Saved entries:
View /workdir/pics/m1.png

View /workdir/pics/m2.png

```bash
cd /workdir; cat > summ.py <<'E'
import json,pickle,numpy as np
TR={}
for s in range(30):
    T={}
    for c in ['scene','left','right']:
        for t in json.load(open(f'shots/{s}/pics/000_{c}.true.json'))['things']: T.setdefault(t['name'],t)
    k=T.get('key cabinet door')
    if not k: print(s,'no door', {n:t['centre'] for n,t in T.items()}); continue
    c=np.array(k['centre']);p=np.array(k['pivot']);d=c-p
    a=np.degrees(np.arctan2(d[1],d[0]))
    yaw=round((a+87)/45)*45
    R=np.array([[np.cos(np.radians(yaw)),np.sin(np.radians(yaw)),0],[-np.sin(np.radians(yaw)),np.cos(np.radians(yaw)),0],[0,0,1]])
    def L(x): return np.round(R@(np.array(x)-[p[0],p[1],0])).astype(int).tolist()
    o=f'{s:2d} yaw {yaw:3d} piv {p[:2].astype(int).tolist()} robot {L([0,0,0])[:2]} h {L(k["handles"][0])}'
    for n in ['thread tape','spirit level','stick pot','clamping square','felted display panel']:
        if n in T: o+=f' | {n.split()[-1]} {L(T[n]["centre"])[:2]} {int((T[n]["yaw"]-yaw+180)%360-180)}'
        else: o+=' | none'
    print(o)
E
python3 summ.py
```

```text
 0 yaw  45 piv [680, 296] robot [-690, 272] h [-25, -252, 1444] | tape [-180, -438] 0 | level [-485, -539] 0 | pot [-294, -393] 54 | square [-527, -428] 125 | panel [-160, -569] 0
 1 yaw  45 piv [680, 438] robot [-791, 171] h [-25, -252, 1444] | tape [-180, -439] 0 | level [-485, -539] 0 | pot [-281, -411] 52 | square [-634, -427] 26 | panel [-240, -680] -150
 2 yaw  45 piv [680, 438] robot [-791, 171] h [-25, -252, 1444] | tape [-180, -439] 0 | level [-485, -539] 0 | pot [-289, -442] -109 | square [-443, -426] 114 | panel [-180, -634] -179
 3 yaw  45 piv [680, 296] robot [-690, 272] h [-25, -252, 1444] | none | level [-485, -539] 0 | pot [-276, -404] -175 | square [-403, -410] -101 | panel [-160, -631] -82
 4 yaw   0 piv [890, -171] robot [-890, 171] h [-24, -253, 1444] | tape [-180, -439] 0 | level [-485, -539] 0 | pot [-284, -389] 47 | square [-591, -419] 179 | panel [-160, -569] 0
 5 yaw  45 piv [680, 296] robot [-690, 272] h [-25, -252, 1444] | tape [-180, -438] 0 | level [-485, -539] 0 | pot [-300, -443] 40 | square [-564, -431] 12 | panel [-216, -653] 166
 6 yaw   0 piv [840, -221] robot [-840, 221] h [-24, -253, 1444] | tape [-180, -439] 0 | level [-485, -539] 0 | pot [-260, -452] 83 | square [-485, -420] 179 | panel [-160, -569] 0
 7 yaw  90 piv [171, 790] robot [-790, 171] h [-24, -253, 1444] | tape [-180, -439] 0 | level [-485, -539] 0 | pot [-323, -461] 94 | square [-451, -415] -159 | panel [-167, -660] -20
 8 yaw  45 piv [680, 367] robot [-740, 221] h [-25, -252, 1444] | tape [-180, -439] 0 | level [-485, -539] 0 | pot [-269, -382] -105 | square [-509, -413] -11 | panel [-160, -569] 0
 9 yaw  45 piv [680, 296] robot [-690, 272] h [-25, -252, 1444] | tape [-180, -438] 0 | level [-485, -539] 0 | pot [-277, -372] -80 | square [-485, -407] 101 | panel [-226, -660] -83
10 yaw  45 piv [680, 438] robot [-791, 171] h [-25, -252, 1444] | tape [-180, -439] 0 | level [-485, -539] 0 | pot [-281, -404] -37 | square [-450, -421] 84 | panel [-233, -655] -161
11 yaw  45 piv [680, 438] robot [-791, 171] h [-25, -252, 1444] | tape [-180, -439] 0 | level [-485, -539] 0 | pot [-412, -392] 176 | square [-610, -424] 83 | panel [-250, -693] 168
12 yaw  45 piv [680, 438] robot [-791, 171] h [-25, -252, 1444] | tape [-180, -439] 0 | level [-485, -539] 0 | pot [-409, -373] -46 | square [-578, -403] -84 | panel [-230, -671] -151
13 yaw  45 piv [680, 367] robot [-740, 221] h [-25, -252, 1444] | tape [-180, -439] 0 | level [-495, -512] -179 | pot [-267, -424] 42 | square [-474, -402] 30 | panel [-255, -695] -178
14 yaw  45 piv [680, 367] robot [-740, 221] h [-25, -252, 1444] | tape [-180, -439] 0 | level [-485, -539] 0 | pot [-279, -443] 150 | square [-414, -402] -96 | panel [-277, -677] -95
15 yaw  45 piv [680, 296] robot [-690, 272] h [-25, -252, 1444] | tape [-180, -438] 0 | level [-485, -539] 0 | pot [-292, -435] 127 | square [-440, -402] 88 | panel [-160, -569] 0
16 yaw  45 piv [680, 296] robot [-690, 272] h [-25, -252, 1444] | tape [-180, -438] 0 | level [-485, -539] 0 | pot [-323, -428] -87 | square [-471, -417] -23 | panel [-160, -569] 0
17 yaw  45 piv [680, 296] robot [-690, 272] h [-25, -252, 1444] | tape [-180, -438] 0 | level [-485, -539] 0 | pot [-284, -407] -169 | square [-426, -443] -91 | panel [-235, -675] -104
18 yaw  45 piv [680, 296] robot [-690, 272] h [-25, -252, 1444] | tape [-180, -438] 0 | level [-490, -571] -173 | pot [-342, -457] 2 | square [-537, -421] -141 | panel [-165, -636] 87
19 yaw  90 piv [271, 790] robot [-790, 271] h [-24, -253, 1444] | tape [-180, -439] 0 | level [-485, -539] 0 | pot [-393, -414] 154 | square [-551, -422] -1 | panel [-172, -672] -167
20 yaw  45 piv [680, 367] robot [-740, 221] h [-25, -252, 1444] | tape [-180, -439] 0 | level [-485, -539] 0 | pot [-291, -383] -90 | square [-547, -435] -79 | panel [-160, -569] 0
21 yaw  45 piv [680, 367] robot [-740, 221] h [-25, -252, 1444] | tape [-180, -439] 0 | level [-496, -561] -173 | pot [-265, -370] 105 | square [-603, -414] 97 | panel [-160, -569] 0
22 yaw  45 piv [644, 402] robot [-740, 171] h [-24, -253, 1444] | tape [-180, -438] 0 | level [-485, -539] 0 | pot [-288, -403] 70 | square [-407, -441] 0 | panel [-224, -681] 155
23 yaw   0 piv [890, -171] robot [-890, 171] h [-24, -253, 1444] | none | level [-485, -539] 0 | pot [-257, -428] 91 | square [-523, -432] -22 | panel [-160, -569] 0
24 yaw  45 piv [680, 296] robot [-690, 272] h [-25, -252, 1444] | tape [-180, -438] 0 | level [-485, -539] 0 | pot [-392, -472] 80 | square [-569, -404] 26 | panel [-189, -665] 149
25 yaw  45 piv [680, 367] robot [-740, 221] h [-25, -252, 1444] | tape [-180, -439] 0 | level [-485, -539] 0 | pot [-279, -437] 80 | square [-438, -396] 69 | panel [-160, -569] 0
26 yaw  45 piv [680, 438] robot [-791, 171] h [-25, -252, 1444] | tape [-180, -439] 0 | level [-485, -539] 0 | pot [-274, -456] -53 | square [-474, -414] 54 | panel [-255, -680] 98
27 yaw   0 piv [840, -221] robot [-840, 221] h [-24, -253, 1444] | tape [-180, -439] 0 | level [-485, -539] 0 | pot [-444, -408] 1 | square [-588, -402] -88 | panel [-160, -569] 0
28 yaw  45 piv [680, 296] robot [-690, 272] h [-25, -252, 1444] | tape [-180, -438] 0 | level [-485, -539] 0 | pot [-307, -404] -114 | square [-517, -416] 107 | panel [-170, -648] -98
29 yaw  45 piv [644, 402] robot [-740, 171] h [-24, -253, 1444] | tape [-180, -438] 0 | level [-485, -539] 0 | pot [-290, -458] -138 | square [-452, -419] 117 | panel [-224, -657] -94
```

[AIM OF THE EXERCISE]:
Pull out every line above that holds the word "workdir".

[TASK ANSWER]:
View /workdir/pics/m1.png
View /workdir/pics/m2.png
cd /workdir; cat > summ.py <<'E'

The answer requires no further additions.